Tesla has started sending out its FSD v14 Lite update to a small group of early-access owners running older Hardware 3 vehicles, after those cars had been stuck on the previous v12.6.4 software for more than a year.

Getting this update onto older hardware wasn’t simple. Hardware 3 (HW3) has way less memory bandwidth and processing power than the newer Hardware 4 chip (HW4) found on the latest cars, so Tesla had to find a workaround rather than just porting the software over directly. The company ended up distilling the driving behaviour from its newer HW4 models down into something that could actually run on the older computer.

“The AI3 computer only has ~15% of the effective memory bandwidth of AI4, so this was a tough challenge,” said Elon Musk, praising the Tesla AI team.

Tesla’s AI lead, Ashok Elluswamy, confirmed the rollout on Sunday evening. “FSD v14 Lite is now rolling out to AI3 early-access customers. Based on the feedback, will rollout to more customers over the next few weeks,” he wrote. He added that “this build distills the driving behaviour from AI4’s v14 series into both the camera and compute config of AI3,” noting it also includes destination options.

A few early testers have already weighed in after spending the weekend with it. One early access tester, Canadian Zack who lives in California, called the update a “massive leap” over the old software. “FSD v14 lite highway performance is a massive leap over v12.6.4,” he wrote, adding simply, “So so good.”

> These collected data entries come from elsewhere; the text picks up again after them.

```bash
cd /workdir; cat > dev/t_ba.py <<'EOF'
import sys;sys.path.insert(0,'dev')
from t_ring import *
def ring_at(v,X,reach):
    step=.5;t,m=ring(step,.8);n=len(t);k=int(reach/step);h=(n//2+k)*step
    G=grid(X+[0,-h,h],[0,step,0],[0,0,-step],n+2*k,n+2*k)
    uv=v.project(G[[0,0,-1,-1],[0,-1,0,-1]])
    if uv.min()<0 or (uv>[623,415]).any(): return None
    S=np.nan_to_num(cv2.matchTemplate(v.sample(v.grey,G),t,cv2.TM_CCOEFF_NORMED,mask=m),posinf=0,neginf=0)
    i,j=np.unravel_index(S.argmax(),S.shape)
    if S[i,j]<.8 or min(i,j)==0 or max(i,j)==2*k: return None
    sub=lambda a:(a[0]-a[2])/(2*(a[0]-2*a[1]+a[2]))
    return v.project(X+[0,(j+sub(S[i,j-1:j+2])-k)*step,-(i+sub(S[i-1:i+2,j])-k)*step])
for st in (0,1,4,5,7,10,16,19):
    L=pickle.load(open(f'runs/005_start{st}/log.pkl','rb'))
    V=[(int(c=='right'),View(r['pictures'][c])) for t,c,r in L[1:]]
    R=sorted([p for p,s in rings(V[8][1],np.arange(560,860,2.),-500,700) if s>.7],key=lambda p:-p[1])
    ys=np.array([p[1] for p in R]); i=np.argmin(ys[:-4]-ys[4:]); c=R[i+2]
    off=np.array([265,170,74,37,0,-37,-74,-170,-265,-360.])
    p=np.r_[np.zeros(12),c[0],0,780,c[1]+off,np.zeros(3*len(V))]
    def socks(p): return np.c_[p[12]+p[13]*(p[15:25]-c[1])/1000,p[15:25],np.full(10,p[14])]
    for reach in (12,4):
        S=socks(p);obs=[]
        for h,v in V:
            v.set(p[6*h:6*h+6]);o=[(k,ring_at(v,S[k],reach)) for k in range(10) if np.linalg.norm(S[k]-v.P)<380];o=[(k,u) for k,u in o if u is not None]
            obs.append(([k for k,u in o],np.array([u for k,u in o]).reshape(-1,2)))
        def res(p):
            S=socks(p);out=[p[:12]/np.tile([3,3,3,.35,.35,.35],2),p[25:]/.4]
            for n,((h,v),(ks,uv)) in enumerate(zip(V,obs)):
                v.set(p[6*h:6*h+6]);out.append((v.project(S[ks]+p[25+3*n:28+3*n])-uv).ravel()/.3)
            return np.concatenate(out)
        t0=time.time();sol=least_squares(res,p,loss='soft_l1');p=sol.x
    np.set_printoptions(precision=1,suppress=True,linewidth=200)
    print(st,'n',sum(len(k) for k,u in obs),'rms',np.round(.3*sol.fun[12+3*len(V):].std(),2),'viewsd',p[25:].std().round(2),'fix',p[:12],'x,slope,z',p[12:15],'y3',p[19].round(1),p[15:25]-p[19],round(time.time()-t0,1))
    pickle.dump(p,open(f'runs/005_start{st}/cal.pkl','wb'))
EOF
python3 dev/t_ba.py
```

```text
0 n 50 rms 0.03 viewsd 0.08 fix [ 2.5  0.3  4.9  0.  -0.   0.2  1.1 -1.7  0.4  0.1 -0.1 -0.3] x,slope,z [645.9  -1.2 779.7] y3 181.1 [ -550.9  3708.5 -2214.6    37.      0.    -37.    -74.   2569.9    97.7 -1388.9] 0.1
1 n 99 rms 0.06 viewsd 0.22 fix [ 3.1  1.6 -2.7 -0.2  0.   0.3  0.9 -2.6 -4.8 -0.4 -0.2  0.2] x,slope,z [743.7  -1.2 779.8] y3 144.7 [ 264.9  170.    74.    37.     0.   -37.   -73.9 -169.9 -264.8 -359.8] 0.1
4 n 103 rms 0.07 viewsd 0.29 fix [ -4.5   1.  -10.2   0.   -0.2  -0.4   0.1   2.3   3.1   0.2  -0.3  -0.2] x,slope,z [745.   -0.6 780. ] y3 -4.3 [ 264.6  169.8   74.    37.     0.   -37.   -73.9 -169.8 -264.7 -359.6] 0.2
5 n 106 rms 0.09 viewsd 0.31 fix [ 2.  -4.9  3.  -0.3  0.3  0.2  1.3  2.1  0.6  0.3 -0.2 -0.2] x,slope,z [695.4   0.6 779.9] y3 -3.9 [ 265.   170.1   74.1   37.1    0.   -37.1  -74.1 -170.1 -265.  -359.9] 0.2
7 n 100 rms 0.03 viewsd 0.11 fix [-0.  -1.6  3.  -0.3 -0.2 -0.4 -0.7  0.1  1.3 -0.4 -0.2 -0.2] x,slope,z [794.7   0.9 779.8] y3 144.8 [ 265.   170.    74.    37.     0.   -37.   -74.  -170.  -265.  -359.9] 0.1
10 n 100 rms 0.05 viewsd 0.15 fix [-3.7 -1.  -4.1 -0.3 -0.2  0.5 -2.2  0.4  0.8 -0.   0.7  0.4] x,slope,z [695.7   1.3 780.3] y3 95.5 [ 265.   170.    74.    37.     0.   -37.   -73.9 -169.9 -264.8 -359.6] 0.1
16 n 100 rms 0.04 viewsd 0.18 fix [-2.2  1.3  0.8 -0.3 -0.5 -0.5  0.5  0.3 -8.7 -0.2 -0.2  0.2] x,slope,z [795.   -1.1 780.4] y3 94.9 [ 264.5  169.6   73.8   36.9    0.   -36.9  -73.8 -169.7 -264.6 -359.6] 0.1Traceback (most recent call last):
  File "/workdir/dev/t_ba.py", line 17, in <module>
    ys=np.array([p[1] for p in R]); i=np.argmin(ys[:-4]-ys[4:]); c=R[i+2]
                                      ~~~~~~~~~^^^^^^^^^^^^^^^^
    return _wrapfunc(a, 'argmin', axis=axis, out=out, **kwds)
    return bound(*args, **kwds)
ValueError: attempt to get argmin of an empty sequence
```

Later, in Zack’s write up, he noted that the update brings a completely redesigned user interface that mirrors newer HW4 vehicles (which also have the newest cameras). The system introduces a dedicated “Start Self-Driving” button on the centre screen alongside highly customizable speed profiles, which include Sloth, Chill, Standard, and Hurry modes. Also, the software adds advanced destination options that allow the vehicle to automatically manage arrivals, navigating directly into driveways or executing precise curbside and supermarket parking maneuvers.

Zack reported that the overall driving performance felt like a massive leap over the previous software architecture, noting that the car handles highway lane changes and high-speed cornering with exceptional smoothness and precision. He specifically praised the system’s improved decision-making skills at night in L.A., highlighting how consistently the vehicle maintained its set speed limit without dropping speed randomly. The updated driver monitoring system also proved far less intrusive, resulting in significantly fewer steering wheel prompts during extended trips.

For now, Tesla’s keeping this limited to a small early-access group while it watches how the software performs in the real world. If that goes well, the update is expected to eventually make its way out to roughly 4 million HW3 vehicles worldwide where FSD is approved, and Canadians are likely to get this as part of the next wave of rollouts (as we’ve seen in the past).